La vendetta di Era ricade su Priapo, colpevole prima ancora di nascere e reso deforme, ma anche apprezzato come simbolo di virilità e scaramanzia. In questo caso non tutti i mali vengono per nuocere e il danno diventa pregio. E in molti affreschi, mosaici, ville e abitazioni romane, vengono riproposte le virtù di Priapo,  raffigurate davanti alle dimore per favorire il bene e fermare il male.

O usato anche allora, come un oggetto da indossare contro la iettatura e come tuttora si usa in tutto il mondo e culture con diverse tradizioni. In Italia e in particolare nel Napoletano, s’ispira al fallo di Priapo, dove i migliori sembrano quelli fatti a mano, che dal Medioevo diventano amuleti, capaci magicamente di allontanare gli influssi negativi.

A Napoli il Corno Portafortuna è uno dei tanti simboli della città e non esiste  luogo, dove non sia affisso e negozi o bancarelle che non lo vendano, per contrastare  la tanta malaugurata sfortuna. Botteghe che fanno del corno un’arte tra superstizioni, credenze e malocchio. Per il grande Eduardo De Filippo: “Essere superstiziosi è da ignoranti, ma non esserlo porta male”.

Tra i portafortuna da ricordare anche il ferro di cavallo, il quadrifoglio, la coccinella e altri talismani conosciuti in inglese come lucky charm e in francese porte-bonheur.

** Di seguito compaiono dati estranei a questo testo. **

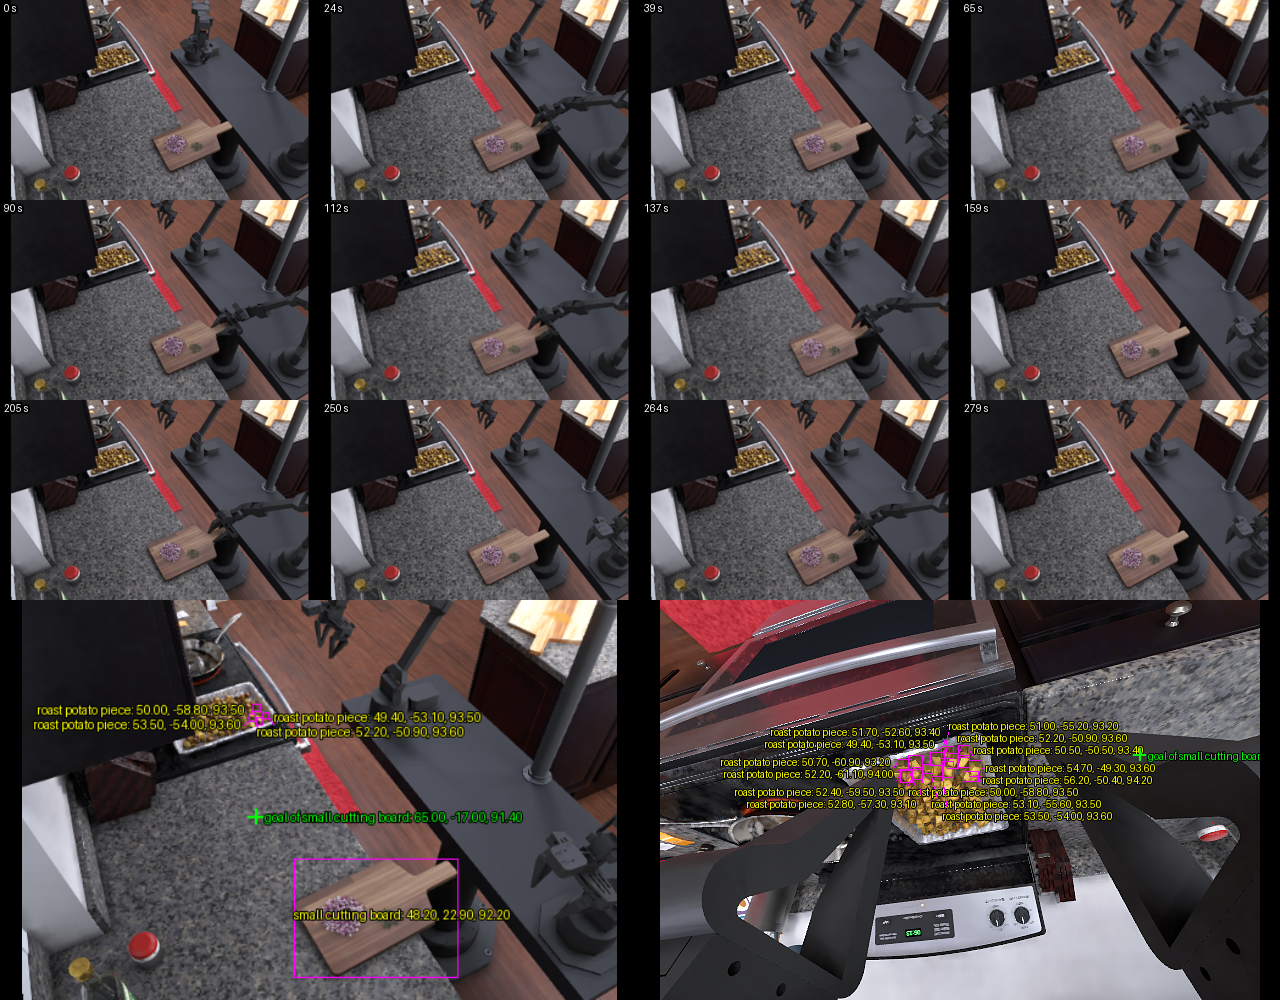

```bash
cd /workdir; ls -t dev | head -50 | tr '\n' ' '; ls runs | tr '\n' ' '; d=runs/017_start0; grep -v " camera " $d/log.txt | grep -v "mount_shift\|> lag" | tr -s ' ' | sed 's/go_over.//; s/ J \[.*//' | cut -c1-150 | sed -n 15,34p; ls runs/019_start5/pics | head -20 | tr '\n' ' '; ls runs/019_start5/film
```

Ma il corno portafortuna, piccola riproduzione fallica di Priapo non si batte e resta il migliore: rosso, rigido, storto e appuntito. Se poi si aggiunge la formula napoletana sui noti “curnicielli” per invocare potenza, fertilità e fortuna, sicuramente l’amuleto qualche effetto lo favorisce, fosse solo per la sana convinzione che spinge a far di bene in meglio.

“San Gennaro, san Girolamo, san Crispino, san Giustino usa il mio cornetto, dagli fuoco, dagli vento. San Gennaro, san Girolamo, usa il mio cornetto. San Crispino, san Giustino, fammi vincere il quattrino. Sant’Eufemia, sant’Assunta, non tremate nell’aggiunta. Nel borsello il mio quattrino, il cornetto al santino”.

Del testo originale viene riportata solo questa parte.